Nevada Told to Take Yucca Mountain Money

 

Feb 28 - Las Vegas Review - Journal

Nuclear waste can be safely stored in Yucca Mountain and the state should consider negotiating for financial benefits in exchange for accepting the long-delayed nuclear repository, a member of Gov. Jim Gibbons' transition team and former Reagan administration security official said Tuesday.

Ty Cobb told a gathering of Reno business and political leaders that some money from a $27.1 billion national fund to construct the repository could be given to the state.

"The money is there," said Cobb, a former Army colonel, National Security Council and CIA operative. "The monetary benefits are there and warrant a reappraisal of the state stance."

But Bob Loux, director of the Nevada Agency for Nuclear Projects, responded that no money is available for Nevada. He said the latest estimates are that the repository, 100 miles northwest of Las Vegas, will cost more than $100 billion if it is ever built, and taxpayers will end up paying for half of that.

He said one-third of the workers at the site have been laid off and Congress has limited funds. He said both Democratic presidential candidates want to scrap the project.

Loux said the state could have claimed $10 million a year for accepting the dump, but that offer expired long ago.

He said every poll for decades has shown overwhelming citizen opposition to the repository. Loux has voiced the state viewpoint against the dump for every governor since 1984.

While Nevada state government revenues have fallen short of projections by $565 million because of a weakened economy, Gibbons remains opposed to the repository, Loux said in an interview last week.

Before the presentation, University of Nevada, Reno professor John Scire and Cobb released a position paper asking the state to "undertake a neutral, unbiased assessment" of the repository.

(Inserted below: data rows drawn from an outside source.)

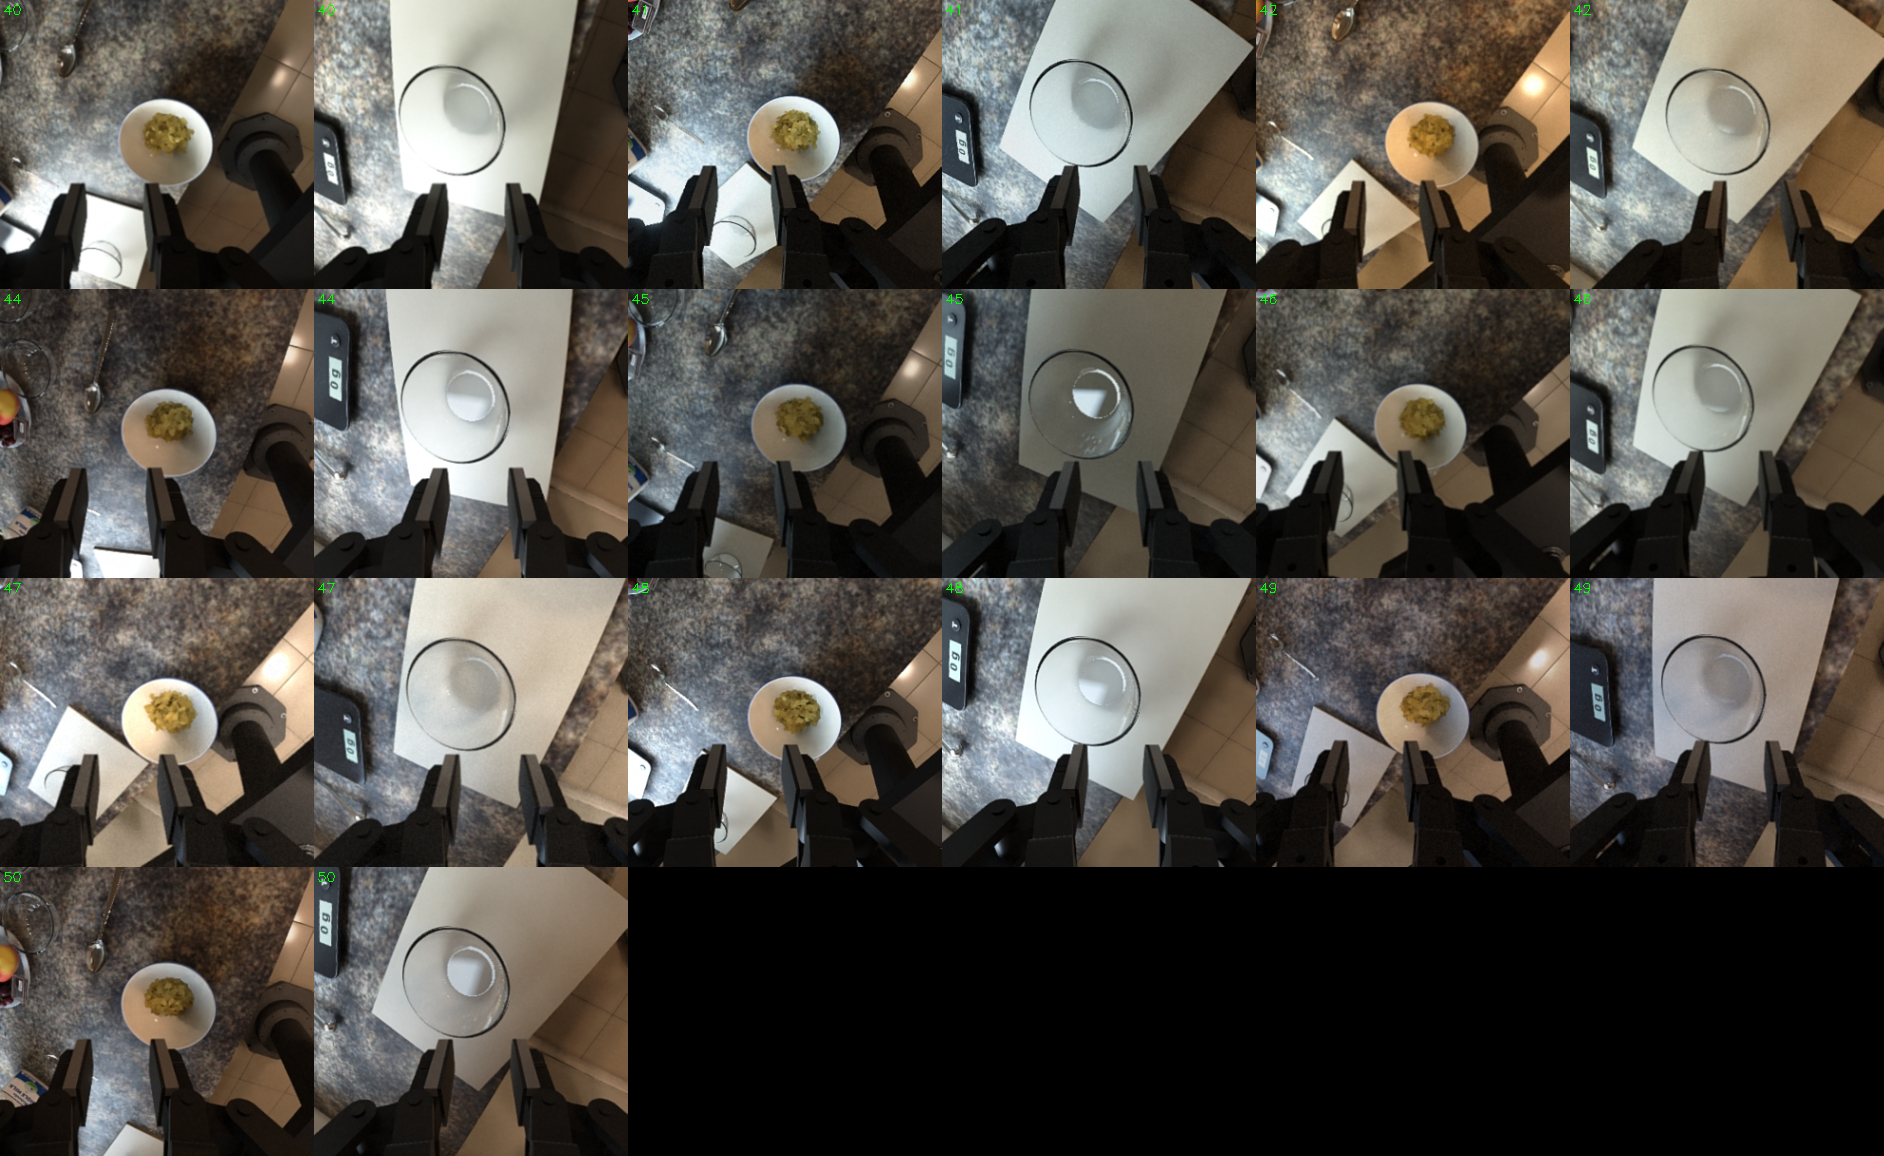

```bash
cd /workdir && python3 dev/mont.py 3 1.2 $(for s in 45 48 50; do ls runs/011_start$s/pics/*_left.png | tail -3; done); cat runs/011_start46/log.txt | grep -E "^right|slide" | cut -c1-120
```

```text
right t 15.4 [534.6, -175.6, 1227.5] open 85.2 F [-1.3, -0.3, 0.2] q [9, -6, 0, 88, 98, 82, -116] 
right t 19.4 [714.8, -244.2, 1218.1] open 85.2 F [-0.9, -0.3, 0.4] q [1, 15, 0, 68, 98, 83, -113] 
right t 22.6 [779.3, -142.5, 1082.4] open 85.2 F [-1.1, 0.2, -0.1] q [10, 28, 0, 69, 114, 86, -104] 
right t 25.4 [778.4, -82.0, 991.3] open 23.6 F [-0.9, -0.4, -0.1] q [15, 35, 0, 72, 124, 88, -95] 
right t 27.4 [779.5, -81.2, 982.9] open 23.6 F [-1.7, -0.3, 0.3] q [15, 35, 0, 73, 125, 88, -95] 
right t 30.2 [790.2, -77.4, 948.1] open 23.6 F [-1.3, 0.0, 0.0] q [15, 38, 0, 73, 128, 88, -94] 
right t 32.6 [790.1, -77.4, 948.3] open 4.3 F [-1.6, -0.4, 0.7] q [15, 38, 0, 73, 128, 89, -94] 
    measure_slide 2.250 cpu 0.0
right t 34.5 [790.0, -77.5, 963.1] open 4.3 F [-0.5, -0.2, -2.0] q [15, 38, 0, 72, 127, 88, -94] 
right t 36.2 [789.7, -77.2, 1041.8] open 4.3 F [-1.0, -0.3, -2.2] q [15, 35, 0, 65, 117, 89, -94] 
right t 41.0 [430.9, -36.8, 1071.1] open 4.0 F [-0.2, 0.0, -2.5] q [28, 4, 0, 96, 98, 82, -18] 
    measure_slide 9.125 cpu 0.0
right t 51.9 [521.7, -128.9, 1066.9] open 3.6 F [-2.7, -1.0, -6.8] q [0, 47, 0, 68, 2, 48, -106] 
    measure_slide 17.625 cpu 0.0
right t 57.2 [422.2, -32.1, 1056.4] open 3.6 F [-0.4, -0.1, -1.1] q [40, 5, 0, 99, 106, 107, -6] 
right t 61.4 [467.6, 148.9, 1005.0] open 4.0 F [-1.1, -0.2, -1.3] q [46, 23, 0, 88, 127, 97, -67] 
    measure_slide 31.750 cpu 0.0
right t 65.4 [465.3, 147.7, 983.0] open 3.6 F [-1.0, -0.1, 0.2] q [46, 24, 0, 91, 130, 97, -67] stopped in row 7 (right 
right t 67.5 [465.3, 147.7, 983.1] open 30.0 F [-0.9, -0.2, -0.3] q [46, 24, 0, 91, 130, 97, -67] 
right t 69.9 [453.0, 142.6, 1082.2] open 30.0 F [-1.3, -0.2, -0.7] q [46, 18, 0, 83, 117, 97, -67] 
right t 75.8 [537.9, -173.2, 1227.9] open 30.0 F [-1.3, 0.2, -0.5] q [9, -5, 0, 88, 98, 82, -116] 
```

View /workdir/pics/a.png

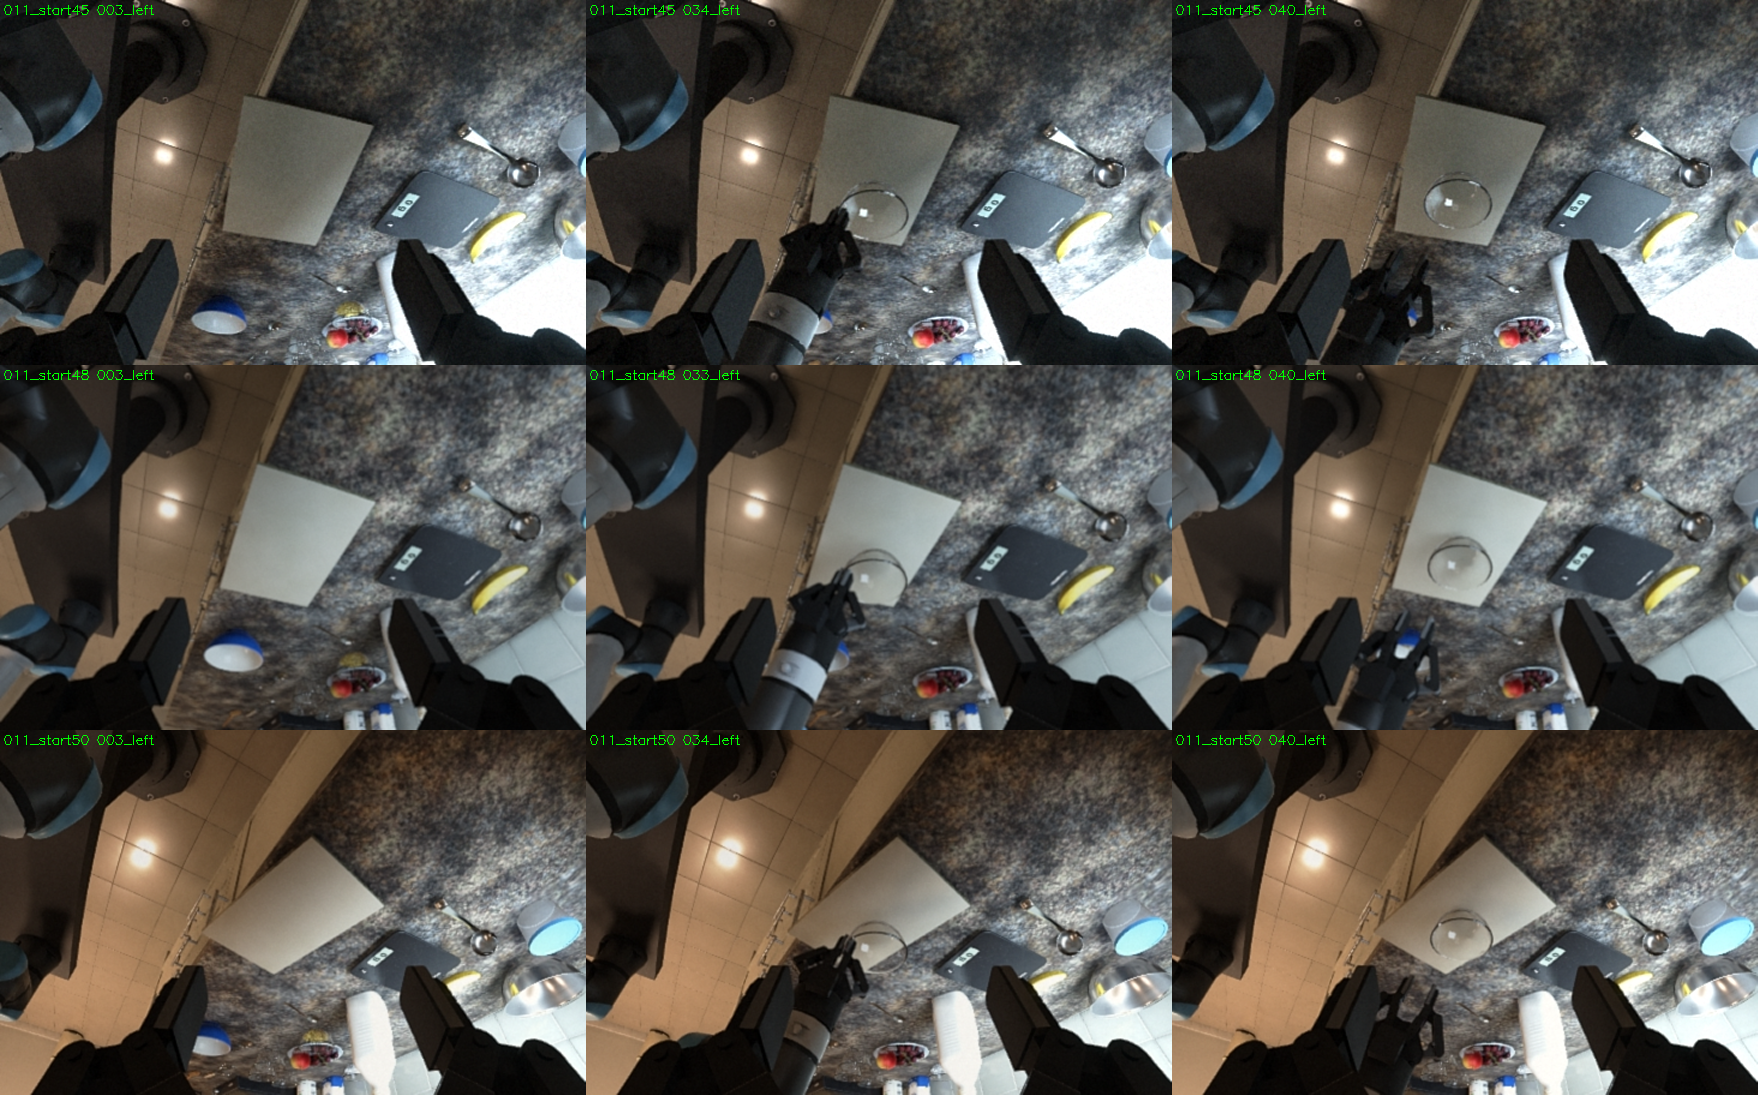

They argued that a new appraisal would find that waste can be safely transported by armed guards to the Nevada site. Waste stored in Yucca Mountain would be far more secure from terrorists than continuing to store it at 73 nuclear power plants around the country, they concluded.

Cobb, who is the father of Assemblyman Ty Cobb, R-Reno, even said that an earthquake along the lines of the one that struck Wells last week would not penetrate the waste in casks buried beneath Yucca Mountain.

And he said Illinois has drawn $3 billion and Pennsylvania $2 billion out of the nuclear waste fund.

"And Nevada? The state government hasn't drawn a red cent? The rationale is that should Nevada begin to negotiate for a slice of this funding, it would compromise its 'No Repository Here' stance," he said.

Loux said Cobb was mistaken and had actually cited what Illinois and Pennsylvania ratepayers paid into the waste fund.

"No state has ever drawn money out of the waste fund," Loux said.

But in an interview after the meeting, Cobb even said the power generating states "want to pay us."

Loux questioned whether a Yucca Mountain repository ever could be safe. He said the Energy Department has been called "incompetent" by the Congressional Government Accounting Office.

All 127 nuclear facilities constructed by the DOE have leaked, and cleanup costs the government $500 million a year, he said.

But Scire called Loux's comments "propaganda" and contended DOE inherited facilities in which sloppy work was conducted by the Department of Defense.

Despite joining Cobb in preparing the position statement, Scire said he did not care whether the repository is ever completed.

He said the waste can remain for now outside nuclear plants and eventually be reprocessed.